Ludwig Wittgenstein.
Después de las afirmaciones hechas por el vicepresidente del consejo de “planificación” del gansterato, el señor Menéndez, en las cuales hizo responsables del reciente deslave ocurrido en Las Tejerías nada menos que a los colonizadores españoles, se confirma la necesidad de revisar a fondo las estructuras del modelo de enseñanza que se viene impartiendo en las universidades venezolanas. Si bien es cierto que -como afirmara Hegel en sus Wastebook- “el entendimiento sin la razón es algo”, definitivamente, el entendimiento no puede ser contrabandeado, atribuyéndole un papel estelar para el cual no solo carece de competencias sino que no le corresponde. La mera ratio no basta para adquirir una formación sustentada en los valores de la autonomía, que son, por cierto, el auténtico soporte de la idea de ciudadanía y, en consecuencia, de la razón y de la libertad. El entendimiento separa. La razón une. El saber reúne. Por eso mismo, produce vértigo entre los ignaros. El “caradurismo” asumido por el funcionario de ocasión, quien ni siquiera pestañea, oculta la suprema irresponsabilidad de un régimen que ha calcado al dedillo las vergonzosas “reliquias de la muerte” del totalitarismo.

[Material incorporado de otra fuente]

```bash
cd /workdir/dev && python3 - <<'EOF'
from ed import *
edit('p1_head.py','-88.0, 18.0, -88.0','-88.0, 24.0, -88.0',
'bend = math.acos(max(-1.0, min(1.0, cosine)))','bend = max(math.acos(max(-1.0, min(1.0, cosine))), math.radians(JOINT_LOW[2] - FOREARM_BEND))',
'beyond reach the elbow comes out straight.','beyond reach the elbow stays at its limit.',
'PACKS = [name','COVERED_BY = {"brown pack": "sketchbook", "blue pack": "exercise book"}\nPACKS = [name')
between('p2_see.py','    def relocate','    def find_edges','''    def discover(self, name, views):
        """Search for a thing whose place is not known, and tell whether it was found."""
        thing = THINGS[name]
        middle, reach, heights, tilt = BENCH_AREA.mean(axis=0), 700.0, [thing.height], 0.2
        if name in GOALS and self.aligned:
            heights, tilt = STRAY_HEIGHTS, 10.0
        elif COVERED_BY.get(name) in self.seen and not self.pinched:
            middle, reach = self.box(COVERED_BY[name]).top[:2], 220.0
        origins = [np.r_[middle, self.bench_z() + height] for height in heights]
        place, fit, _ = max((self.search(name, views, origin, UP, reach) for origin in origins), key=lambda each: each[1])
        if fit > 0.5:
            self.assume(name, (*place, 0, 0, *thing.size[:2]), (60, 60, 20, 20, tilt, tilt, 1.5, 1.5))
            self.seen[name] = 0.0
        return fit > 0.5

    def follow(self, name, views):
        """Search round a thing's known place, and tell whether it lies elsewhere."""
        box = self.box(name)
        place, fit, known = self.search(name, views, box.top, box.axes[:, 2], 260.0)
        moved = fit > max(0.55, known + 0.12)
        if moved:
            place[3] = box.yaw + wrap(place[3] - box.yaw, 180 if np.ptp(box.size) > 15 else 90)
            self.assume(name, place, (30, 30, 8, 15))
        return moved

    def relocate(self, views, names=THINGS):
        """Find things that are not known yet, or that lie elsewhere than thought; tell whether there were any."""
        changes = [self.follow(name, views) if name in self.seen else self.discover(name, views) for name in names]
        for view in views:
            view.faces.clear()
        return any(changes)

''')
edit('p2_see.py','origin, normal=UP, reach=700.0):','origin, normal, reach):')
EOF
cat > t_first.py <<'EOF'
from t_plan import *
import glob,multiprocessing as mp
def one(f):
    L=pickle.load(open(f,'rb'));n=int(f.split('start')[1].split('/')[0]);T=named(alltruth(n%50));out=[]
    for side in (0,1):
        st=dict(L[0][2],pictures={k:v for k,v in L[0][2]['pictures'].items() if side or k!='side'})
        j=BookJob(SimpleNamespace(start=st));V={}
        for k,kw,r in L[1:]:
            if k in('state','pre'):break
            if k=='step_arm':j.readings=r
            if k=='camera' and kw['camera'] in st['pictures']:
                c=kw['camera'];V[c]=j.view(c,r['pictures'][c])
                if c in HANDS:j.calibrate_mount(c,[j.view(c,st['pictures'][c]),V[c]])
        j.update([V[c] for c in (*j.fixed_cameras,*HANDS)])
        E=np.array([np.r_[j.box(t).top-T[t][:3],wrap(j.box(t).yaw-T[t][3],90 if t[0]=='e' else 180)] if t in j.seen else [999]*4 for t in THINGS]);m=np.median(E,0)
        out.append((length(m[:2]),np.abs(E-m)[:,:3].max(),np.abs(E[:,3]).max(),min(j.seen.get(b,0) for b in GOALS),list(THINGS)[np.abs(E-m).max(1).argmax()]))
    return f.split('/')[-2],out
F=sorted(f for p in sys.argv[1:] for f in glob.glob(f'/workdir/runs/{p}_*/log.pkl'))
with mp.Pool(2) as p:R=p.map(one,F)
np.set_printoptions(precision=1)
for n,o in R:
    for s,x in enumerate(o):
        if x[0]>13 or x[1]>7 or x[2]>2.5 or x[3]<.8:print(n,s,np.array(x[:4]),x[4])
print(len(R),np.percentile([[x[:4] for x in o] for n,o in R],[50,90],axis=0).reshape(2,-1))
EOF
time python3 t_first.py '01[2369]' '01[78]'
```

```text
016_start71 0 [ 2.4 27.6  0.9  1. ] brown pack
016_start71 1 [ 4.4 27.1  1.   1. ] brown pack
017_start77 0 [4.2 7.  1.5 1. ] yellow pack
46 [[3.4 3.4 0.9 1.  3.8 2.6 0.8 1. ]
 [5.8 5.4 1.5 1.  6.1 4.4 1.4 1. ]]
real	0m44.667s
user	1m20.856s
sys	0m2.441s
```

Es por eso que no conviene insistir en la confusión de la ratio técnica o instrumental con la razón propiamente dicha. No es lo mismo el Verstand que la Vernunft. De hecho, por ratio se comprende el instrumento o el medio -en última instancia, se trata del “método”- con base en el cual las formas reproductivas del conocimiento son fijadas, elevadas y puestas -o positivizadas-, como si se tratara de verdades absolutas e indiscutibles, abstrayéndose del carácter productivo y orgánico del saber, de su relación concreta con la frecuencia de los cambios históricos, sociales, políticos y, en consecuencia, con su permanente necesidad de adecuación con el ethos, al cual se debe. Las limitaciones características de la ratio están obligadas a plenar el vacío que las circunda con el hedor de la heteronomía. Es ese el tipo de enseñanza que se viene impartiendo en las universidades y, por cierto, no solo en Venezuela. En suma, se enseña el “qué” y el “cómo” se hace, pero ni se enseñan ni se aprenden el “por qué” ni el “para qué” en el “aquí” y el “ahora”. Es así como el modelo “cognitivo” pasa a ocupar un puesto distinguido en la creciente represión del régimen. Tras el interés por secuestrar el conocimiento se oculta la agresión del bárbaro, su resentido deseo de hacer colapsar a toda costa la verdad imponiendo, en su lugar, sus propios prejuicios. Y en este aspecto ha contado con no pocos antecesores e incluso con unos cuantos troyanos. En el fondo, se trata de confeccionar una enseñanza para “especialistas” en metodologías específicas -expertos en el vacío y la nada- que conduce directamente a la tiranía y la barbarie. Era ese, el modelo reinante en las universidades alemanas antes de la llegada al poder del régimen nacional-socialista de Hitler. El “progreso de la racionalidad instrumental preparó el terreno para su surgimiento y consecuente hegemonía, “notables” mediante.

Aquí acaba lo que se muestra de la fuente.